Overall, our 10 year old daughter, diagnosed with type 1 diabetes four years ago, is quite responsible in the daily management of her diabetes. Our family's philosophy on eating is to eat healthy foods and that sweets are okay in moderate amounts. Of course, the only difference for our daughter is that we expect her to be responsible and bolus which isn't an issue with other foods, but when it comes to sweets she is prone to sneak them. We're truly puzzled since we haven't made sweets a forbidden thing. Any thoughts on what might be happening here? How can we better support her to be responsible with sweets in the same way she is with other foods?


I applaud your efforts at remaining supportive with respect to your daughter's meal planning and allowing occasional sweets to be worked into her eating. Meal planning has become a bit more liberalized without compromising optimal blood sugar control. Two scenarios come to mind when reviewing your question:

  1. Young women at this age might be worried (or needlessly guilt-ridden) about bolusing to cover these occasional sweets and the weight gain that might accompany this bolusing if it happens on a regular basis. Unfortunately, one of the "down" sides of insulin pump therapy is the possibility weight gain caused by obtaining better blood sugar control and the flexibility that pump therapy can allow. This possible weight gain can be minimized with another component of diabetes self management -- exercise and a schedule of consistent physical activity.

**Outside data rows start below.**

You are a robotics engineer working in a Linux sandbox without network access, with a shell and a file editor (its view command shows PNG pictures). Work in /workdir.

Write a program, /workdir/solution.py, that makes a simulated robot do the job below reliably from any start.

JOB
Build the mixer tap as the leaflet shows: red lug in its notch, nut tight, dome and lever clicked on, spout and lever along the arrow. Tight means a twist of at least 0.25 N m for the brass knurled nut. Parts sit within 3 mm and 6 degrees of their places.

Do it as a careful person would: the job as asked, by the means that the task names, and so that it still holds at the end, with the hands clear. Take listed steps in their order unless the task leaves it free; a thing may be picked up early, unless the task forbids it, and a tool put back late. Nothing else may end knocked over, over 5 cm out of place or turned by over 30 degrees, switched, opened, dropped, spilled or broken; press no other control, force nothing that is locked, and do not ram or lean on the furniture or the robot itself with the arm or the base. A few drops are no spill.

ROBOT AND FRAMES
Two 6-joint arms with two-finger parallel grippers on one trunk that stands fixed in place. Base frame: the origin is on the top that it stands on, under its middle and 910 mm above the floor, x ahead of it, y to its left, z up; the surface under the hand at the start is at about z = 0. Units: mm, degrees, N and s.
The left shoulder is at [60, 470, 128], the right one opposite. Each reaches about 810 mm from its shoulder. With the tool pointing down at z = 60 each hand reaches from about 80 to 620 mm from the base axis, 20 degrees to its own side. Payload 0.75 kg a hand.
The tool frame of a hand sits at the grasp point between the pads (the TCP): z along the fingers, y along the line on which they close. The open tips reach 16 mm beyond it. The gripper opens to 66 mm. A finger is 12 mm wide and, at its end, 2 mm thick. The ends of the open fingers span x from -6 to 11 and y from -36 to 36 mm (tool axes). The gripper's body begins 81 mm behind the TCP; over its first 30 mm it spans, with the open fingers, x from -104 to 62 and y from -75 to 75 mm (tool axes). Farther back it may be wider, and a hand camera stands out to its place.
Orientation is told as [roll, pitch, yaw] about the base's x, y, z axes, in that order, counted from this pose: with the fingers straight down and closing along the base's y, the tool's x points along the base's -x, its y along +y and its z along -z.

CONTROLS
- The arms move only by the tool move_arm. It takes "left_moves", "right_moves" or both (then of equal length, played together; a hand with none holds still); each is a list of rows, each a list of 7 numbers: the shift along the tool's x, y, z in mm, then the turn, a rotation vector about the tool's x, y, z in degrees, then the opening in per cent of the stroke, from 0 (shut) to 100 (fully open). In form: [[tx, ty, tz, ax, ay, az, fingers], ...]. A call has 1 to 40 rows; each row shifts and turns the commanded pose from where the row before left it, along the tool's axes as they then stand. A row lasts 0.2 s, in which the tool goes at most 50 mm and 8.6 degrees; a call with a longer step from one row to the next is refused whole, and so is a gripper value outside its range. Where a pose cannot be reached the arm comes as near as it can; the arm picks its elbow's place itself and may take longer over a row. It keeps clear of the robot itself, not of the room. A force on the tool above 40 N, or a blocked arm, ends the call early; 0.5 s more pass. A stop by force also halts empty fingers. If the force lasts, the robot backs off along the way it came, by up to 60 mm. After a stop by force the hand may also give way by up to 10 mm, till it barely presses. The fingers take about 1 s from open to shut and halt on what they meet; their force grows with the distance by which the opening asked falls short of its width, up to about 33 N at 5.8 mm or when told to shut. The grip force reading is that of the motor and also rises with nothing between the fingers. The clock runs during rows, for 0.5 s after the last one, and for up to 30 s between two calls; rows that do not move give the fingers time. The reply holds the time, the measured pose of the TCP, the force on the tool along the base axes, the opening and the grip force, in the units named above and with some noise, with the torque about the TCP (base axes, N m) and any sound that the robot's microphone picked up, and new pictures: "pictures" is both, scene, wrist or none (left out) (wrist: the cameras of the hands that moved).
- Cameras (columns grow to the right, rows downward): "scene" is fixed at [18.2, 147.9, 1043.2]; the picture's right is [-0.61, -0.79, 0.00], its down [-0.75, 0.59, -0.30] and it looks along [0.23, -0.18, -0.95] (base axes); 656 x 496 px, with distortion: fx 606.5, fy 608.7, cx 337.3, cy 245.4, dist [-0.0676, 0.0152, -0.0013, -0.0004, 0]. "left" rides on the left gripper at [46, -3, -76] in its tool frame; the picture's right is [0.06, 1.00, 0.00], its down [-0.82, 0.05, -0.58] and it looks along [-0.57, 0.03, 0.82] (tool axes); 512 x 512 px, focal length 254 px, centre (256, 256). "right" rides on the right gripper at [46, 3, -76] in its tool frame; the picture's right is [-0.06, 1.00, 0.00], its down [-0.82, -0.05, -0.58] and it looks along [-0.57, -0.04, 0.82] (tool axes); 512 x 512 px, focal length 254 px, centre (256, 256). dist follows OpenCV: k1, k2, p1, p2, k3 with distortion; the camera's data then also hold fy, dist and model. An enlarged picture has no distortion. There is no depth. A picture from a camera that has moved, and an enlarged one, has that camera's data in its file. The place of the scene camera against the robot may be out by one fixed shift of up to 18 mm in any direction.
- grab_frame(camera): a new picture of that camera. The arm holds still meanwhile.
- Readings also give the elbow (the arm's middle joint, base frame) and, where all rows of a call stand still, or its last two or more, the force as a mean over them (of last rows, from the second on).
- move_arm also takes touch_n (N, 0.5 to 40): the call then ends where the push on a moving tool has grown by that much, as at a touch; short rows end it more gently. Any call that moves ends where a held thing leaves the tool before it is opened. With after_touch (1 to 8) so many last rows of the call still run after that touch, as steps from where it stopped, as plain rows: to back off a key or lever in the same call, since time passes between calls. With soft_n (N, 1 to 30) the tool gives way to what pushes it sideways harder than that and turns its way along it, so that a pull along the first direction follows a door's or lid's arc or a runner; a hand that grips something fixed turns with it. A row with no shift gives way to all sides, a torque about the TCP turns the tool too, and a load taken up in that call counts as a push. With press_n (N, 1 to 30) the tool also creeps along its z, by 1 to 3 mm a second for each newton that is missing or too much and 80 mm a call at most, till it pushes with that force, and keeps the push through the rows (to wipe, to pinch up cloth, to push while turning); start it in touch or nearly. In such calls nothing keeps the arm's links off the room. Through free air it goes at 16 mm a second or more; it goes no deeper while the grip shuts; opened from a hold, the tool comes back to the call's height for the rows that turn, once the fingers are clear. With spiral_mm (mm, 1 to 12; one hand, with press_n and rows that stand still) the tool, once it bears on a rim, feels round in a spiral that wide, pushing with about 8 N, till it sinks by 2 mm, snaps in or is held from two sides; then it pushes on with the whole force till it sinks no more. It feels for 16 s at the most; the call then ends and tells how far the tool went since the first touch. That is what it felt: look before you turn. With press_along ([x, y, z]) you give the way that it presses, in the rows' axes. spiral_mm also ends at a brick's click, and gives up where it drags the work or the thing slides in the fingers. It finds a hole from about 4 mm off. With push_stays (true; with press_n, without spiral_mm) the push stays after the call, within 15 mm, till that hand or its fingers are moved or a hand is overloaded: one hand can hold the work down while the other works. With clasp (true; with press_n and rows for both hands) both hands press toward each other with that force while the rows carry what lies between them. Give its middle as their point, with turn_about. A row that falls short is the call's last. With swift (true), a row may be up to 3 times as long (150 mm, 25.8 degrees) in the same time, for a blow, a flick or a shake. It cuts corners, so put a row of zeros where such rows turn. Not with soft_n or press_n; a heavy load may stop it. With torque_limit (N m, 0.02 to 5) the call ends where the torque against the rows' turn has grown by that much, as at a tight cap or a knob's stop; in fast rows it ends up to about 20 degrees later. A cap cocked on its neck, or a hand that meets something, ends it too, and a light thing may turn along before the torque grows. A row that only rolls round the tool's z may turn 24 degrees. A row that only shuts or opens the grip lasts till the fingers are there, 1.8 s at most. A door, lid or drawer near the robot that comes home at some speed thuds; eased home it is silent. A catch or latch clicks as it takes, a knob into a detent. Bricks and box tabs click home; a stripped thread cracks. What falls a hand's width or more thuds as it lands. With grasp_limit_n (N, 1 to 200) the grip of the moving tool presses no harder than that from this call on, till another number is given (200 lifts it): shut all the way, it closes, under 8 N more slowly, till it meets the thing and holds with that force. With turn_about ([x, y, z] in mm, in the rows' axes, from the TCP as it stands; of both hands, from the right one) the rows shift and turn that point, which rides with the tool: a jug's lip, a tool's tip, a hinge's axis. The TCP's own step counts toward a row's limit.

  2. Another possibility here is even though your family has adopted a healthy meal planning lifestyle with occasional sweets, maybe she is running into others who haven't been educated on the more liberalized nutrition recommendations for diabetes. These individuals might be creating some unnecessary guilt or shame for your daughter when she does have a sweet and she will not bolus accordingly. I would suggest that you and/or your daughter address this issue with your diabetes health care team and/or dietitian so that blood sugars don't suffer unnecessarily.